So basically, I believe that it is impossible to write a good anti-abortion law, because:
  • Either the law will require investigating each and every miscarriage, making it obnoxious, and putting a lot of innocent people in jail
  • Or, the law will not have any teeth, i.e. it will be largely ineffective.
That’s the very issue which makes me take a pro-choice position despite the fact that I believe abortion is gravely immoral.
 
(Addendum to a previous post)

So basically, I believe that it is impossible to write a good anti-abortion law, because:
  • Either the law will require investigating each and every miscarriage, making it obnoxious, and putting a lot of innocent people in jail
  • Or, the law will not have any teeth, i.e. it will be largely ineffective.
That’s the very issue which makes me take a pro-choice position despite the fact that I believe abortion is gravely immoral.
A minmum list of things that could be done:
  1. Make performing an abortion for someone illegal and penalized the same as any other murder.
  2. Possessing or selling a drug that’s only medical use is as an abortifacient would be illegal.
You attack the problem at the source i.e the abortion doctor or the drugs that cause abortion first and foremost and you go at it hard. This would be similar to how we go after drugs. You make possession and selling of the drug illegal but don’t make actually being high illegal. You would only go after use as far as you are capable of actually doing so efficiently.

Your link here:
reproductiverights.org/en/case/z-v-poland-european-court-of-human-rights
Does not describe the pro-life position. This is just pure negligence. The doctors cannot even claim they were after saving the life of the baby, because if the woman dies so does the baby. The pro-life position is that you have two equally dignified lives. Your example is a description of valuing one life over the other or no lives at all. I oppose valuing the mother’s life over the child’s life and I oppose the opposite as well.

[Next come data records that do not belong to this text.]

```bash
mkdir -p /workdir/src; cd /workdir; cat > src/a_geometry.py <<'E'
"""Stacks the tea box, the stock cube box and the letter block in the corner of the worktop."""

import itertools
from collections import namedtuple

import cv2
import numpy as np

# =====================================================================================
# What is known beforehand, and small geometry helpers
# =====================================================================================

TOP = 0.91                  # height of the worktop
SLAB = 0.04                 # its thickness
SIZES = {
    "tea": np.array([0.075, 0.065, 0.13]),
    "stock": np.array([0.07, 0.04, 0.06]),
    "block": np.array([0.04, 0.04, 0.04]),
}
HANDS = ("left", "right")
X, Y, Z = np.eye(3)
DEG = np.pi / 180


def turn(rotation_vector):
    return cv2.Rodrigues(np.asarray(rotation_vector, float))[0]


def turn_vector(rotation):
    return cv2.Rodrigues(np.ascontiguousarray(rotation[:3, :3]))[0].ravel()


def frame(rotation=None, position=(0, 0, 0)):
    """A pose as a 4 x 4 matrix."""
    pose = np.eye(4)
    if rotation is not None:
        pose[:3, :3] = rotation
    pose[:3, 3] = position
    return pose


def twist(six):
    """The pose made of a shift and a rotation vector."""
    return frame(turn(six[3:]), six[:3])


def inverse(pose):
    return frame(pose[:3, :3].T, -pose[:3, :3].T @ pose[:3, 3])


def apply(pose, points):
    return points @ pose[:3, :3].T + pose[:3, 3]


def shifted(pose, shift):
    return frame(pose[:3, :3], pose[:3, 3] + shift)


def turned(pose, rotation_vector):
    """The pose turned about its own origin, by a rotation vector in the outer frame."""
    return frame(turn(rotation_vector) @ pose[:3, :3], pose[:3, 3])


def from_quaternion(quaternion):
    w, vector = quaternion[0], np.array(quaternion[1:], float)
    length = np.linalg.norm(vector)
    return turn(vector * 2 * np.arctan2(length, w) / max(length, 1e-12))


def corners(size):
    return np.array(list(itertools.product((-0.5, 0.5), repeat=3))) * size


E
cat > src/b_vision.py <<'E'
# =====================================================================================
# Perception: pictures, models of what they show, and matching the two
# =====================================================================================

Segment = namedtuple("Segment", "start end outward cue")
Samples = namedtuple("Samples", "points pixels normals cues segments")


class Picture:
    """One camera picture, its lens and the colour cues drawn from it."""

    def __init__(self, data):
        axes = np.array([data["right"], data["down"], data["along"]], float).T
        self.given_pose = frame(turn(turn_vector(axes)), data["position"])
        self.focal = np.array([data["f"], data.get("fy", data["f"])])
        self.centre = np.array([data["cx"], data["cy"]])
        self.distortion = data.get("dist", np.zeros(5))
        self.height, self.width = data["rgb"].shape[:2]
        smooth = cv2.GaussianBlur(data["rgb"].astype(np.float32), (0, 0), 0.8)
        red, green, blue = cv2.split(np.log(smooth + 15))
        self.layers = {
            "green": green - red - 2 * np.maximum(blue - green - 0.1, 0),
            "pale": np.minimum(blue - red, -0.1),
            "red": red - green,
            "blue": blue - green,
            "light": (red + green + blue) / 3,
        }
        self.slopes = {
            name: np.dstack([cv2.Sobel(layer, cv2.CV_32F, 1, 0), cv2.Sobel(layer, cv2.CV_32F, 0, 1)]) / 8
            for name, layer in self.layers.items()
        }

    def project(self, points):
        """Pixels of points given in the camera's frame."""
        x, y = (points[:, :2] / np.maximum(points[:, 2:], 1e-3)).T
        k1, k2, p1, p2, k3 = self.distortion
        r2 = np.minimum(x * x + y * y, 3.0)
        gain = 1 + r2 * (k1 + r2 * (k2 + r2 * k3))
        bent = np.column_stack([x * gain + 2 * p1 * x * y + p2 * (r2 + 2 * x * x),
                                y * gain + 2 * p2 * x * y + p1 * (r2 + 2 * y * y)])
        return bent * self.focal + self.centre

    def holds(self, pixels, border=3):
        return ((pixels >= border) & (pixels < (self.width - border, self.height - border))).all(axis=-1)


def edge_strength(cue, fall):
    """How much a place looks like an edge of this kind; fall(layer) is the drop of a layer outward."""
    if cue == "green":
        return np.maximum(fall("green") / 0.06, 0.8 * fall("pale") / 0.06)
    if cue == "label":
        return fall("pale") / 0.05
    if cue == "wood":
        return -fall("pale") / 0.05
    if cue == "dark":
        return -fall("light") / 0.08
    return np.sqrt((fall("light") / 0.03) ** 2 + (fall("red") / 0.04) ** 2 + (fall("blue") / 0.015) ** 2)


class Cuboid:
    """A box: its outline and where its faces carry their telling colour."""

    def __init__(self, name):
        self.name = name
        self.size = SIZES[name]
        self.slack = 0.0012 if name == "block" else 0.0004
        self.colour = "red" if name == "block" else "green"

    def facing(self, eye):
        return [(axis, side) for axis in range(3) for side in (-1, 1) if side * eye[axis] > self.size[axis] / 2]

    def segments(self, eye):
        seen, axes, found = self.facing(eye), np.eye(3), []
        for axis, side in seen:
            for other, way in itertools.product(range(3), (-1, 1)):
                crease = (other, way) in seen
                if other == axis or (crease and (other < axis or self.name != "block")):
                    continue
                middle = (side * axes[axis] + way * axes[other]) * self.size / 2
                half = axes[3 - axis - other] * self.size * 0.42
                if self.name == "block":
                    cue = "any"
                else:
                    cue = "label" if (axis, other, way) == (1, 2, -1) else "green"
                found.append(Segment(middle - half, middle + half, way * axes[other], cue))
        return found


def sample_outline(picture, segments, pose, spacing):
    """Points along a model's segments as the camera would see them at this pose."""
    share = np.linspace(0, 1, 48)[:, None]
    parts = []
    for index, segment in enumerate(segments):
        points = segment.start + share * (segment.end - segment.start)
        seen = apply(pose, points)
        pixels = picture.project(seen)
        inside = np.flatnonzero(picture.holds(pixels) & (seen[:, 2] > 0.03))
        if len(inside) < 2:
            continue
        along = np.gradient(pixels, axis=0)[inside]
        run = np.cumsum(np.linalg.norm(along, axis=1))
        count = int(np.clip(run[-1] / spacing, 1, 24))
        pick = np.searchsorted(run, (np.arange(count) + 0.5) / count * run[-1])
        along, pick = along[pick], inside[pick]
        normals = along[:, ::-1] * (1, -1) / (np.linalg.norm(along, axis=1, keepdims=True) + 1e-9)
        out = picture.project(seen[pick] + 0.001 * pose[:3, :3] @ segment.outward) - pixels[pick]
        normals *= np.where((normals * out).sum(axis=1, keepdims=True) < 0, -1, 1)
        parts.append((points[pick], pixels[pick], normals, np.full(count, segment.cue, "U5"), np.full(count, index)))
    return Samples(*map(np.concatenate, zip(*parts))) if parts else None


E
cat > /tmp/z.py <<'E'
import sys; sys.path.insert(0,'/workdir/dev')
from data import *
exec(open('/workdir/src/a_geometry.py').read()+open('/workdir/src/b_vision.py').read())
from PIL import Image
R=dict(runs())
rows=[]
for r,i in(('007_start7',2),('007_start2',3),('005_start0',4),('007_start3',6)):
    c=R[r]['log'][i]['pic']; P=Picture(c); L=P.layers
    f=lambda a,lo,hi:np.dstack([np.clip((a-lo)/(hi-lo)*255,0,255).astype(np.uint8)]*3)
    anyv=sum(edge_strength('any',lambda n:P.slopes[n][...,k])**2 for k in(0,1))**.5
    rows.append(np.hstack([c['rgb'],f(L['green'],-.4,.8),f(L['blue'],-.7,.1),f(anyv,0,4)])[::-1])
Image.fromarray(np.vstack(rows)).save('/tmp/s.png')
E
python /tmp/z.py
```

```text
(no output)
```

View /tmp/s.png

I won’t mention anything about the eugenics trend in the pro-choice crowd where babies that may have down syndrome or other conditions are aborted…
 
  1. Make performing an abortion for someone illegal and penalized the same as any other murder.
That was a good strategy 20 years ago. However, progress in chemical abortifacients makes outlawing access to surgical abortion increasingly irrelevant.
  1. Possessing or selling a drug that’s only medical use is as an abortifacient would be illegal.
That will not work, because:
  1. There are enough “dual use” drugs out there.
  2. How is the War on Drugs going, anyway? Oh, right: it has been a total failure. Do you really think that criminal organizations which move around tons of heroin would have any problem trading RU486?
And there is another elephant in the room, which is international travel.
Your link here:
reproductiverights.org/en/case/z-v-poland-european-court-of-human-rights
Does not describe the pro-life position. This is just pure negligence.
Unfortunately you are wrong. See here for explanation: forums.catholic-questions.org/showthread.php?p=8576701#post8576701
 
don’t get caught up on the terms for pro abortion pro choice, or the names people call us pro life, anti abortion.
If they are allowed to win on the choice of words, then we will be unable to debate them or convince them since we have already yielded a bunch of ground unnecessarily.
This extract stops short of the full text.